Отец и дочь наперебой заговорили на гальего – местном диалекте, смеси испанского и португальского, на которой говорят в Галисии.
Мара учила Карли своему языку, но сейчас эти двое говорили слишком быстро, спеша поделиться друг с другом новостями, так что Карли почти ничего не понимала.
Наконец отец Мары приглашающим жестом указал на распахнутую дверь.
– Я приготовил caldo galego. Заходите же!
Мара подтолкнула Карли к крыльцу.
– Овсяная каша с капустой, картошкой и вообще всем, что найдется в погребе! – пояснила она с радостно блестящими глазами. – Моя любимая!
Карли робко двинулась вперед.
– Bos días![55] – поздоровалась она с отцом Мары.
Тот, явно довольный, улыбнулся еще шире и стиснул ее в медвежьих объятиях.
Уже неплохо.
Затем Мара взяла ее за руку и притянула к себе.
– Это Карла Карсон. – И, крепко сжав руку Карли, наконец набралась смелости произнести вслух то, что так долго оставалось несказанным: – Мы с ней любим друг друга.
11 часов 56 минут
по времени Восточного побережья
В реабилитационном центре больницы при Джорджтаунском университете Монк подбадривал жену:
– Давай, солнышко! Ты сможешь! Еще пара минут – и обед!
Кэт бросила на него свирепый взгляд.
– Погоди, еще догоню тебя и врежу! – пропыхтела она.
Опираясь на параллельные брусья над полом, Кэт заново училась ходить – одну за другой передвигала ноги. Она взмокла от усилий – капли пота выступили даже на лбу. С болью в сердце Монк смотрел на жену, старался подбадривать ее шутками и прибаутками. Однако понимал: надо радоваться. Им невероятно повезло.
В сущности, случилось чудо.
Множество неврологических тестов так и не смогли объяснить, что произошло с Кэт. «Сигма» ограничила доступ к ней врачей и исследователей, а само происшествие получило гриф секретности и сохранялось в строгой тайне. Доктор Темплтон регулярно прилетала сюда из Принстона и наблюдала за состоянием нейронной пыли, которая теперь работала сама по себе, заряжаясь частично от электротока в мозгу Кэт, частично от некоего броуновского движения, возбуждающего пьезоэлектрические кристаллы. Исследование под электронным микроскопом показало, что кристаллы претерпели изменения на атомном уровне – но никто не мог объяснить, в чем именно состоят эти изменения, и не мог их воспроизвести.
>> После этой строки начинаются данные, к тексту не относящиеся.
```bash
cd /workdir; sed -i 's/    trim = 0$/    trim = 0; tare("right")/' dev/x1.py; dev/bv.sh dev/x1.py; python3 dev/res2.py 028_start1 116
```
Самым же таинственным было то, что нейронная пыль образовала на коре мозга Кэт отчетливый, ясно видимый рисунок – фрактальные спирали.
Монк ничего в этом не понимал, но точно знал одно: кто за всем этим стоит.
Твоя жертва не будет напрасной.
Так сказала ему Ева.
Сейчас, глядя на жену, он думал: если это был прощальный дар Евы, никакого иного дара он не пожелал бы.